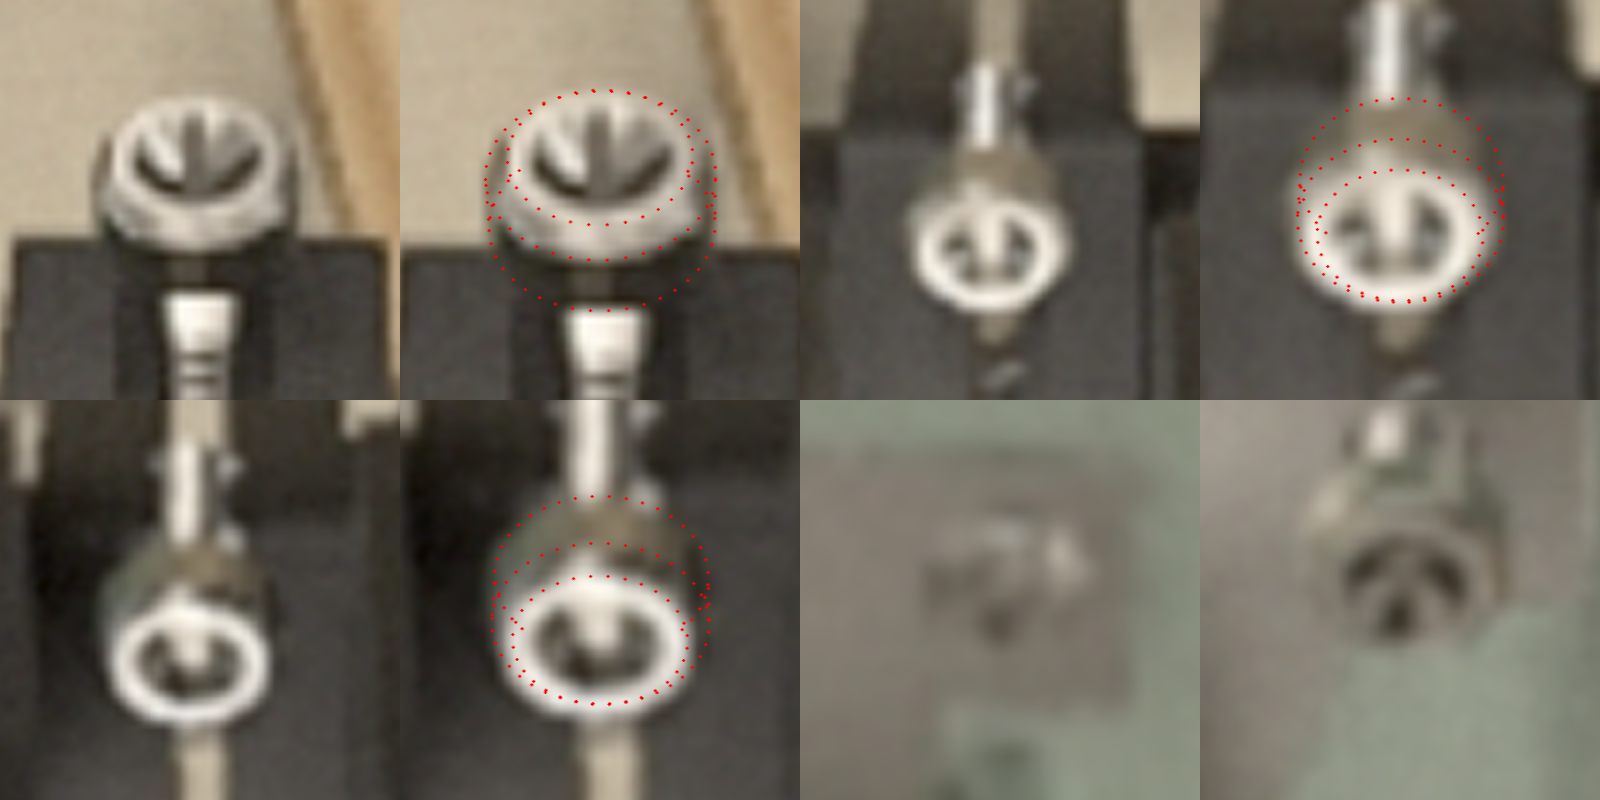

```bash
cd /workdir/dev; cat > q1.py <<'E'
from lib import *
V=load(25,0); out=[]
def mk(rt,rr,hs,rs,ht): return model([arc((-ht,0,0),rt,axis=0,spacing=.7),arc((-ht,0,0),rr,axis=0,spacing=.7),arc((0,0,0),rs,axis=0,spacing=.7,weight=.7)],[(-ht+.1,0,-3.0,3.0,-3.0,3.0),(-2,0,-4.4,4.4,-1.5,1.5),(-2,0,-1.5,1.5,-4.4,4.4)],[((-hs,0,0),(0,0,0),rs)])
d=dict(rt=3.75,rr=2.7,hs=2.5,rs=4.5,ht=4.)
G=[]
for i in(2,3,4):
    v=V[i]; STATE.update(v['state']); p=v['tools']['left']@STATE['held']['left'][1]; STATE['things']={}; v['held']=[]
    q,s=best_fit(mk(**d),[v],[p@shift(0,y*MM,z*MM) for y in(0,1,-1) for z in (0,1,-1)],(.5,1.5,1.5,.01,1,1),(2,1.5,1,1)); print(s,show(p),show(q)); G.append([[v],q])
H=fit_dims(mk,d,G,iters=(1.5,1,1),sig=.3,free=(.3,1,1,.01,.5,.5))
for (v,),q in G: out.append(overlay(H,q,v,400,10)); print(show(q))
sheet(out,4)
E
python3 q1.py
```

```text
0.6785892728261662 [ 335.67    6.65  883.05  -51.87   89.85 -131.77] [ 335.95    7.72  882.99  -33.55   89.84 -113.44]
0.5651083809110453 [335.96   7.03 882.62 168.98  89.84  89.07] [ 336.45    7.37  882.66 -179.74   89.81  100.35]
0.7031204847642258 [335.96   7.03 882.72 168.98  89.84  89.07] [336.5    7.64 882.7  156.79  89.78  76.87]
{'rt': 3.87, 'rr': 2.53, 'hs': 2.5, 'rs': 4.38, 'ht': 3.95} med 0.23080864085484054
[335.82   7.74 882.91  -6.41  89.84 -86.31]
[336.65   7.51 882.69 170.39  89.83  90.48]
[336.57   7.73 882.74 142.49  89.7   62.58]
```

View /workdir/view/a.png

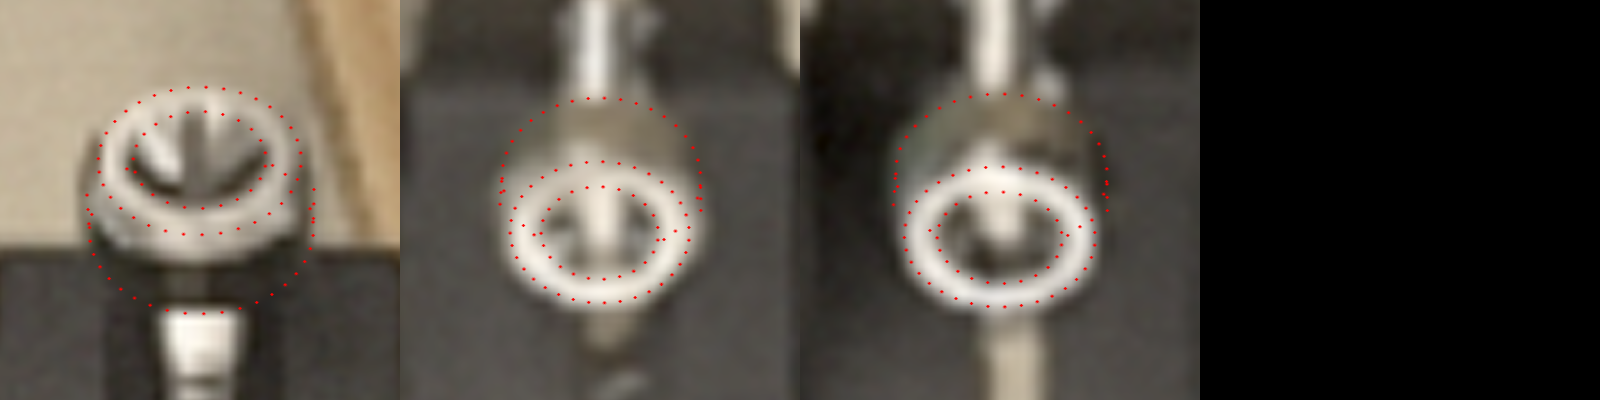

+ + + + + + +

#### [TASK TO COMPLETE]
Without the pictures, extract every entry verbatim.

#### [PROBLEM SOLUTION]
```bash
cd /workdir/dev; cat > q1.py <<'E'
from lib import *
V=load(25,0); out=[]
def mk(rt,rr,hs,rs,ht): return model([arc((-ht,0,0),rt,axis=0,spacing=.7),arc((-ht,0,0),rr,axis=0,spacing=.7),arc((0,0,0),rs,axis=0,spacing=.7,weight=.7)],[(-ht+.1,0,-3.0,3.0,-3.0,3.0),(-2,0,-4.4,4.4,-1.5,1.5),(-2,0,-1.5,1.5,-4.4,4.4)],[((-hs,0,0),(0,0,0),rs)])
d=dict(rt=3.75,rr=2.7,hs=2.5,rs=4.5,ht=4.)
G=[]
for i in(2,3,4):
    v=V[i]; STATE.update(v['state']); p=v['tools']['left']@STATE['held']['left'][1]; STATE['things']={}; v['held']=[]
    q,s=best_fit(mk(**d),[v],[p@shift(0,y*MM,z*MM) for y in(0,1,-1) for z in (0,1,-1)],(.5,1.5,1.5,.01,1,1),(2,1.5,1,1)); print(s,show(p),show(q)); G.append([[v],q])
H=fit_dims(mk,d,G,iters=(1.5,1,1),sig=.3,free=(.3,1,1,.01,.5,.5))
for (v,),q in G: out.append(overlay(H,q,v,400,10)); print(show(q))
sheet(out,4)
E
python3 q1.py
```

```text
0.6785892728261662 [ 335.67    6.65  883.05  -51.87   89.85 -131.77] [ 335.95    7.72  882.99  -33.55   89.84 -113.44]
0.5651083809110453 [335.96   7.03 882.62 168.98  89.84  89.07] [ 336.45    7.37  882.66 -179.74   89.81  100.35]
0.7031204847642258 [335.96   7.03 882.72 168.98  89.84  89.07] [336.5    7.64 882.7  156.79  89.78  76.87]
{'rt': 3.87, 'rr': 2.53, 'hs': 2.5, 'rs': 4.38, 'ht': 3.95} med 0.23080864085484054
[335.82   7.74 882.91  -6.41  89.84 -86.31]
[336.65   7.51 882.69 170.39  89.83  90.48]
[336.57   7.73 882.74 142.49  89.7   62.58]
```

View /workdir/view/a.png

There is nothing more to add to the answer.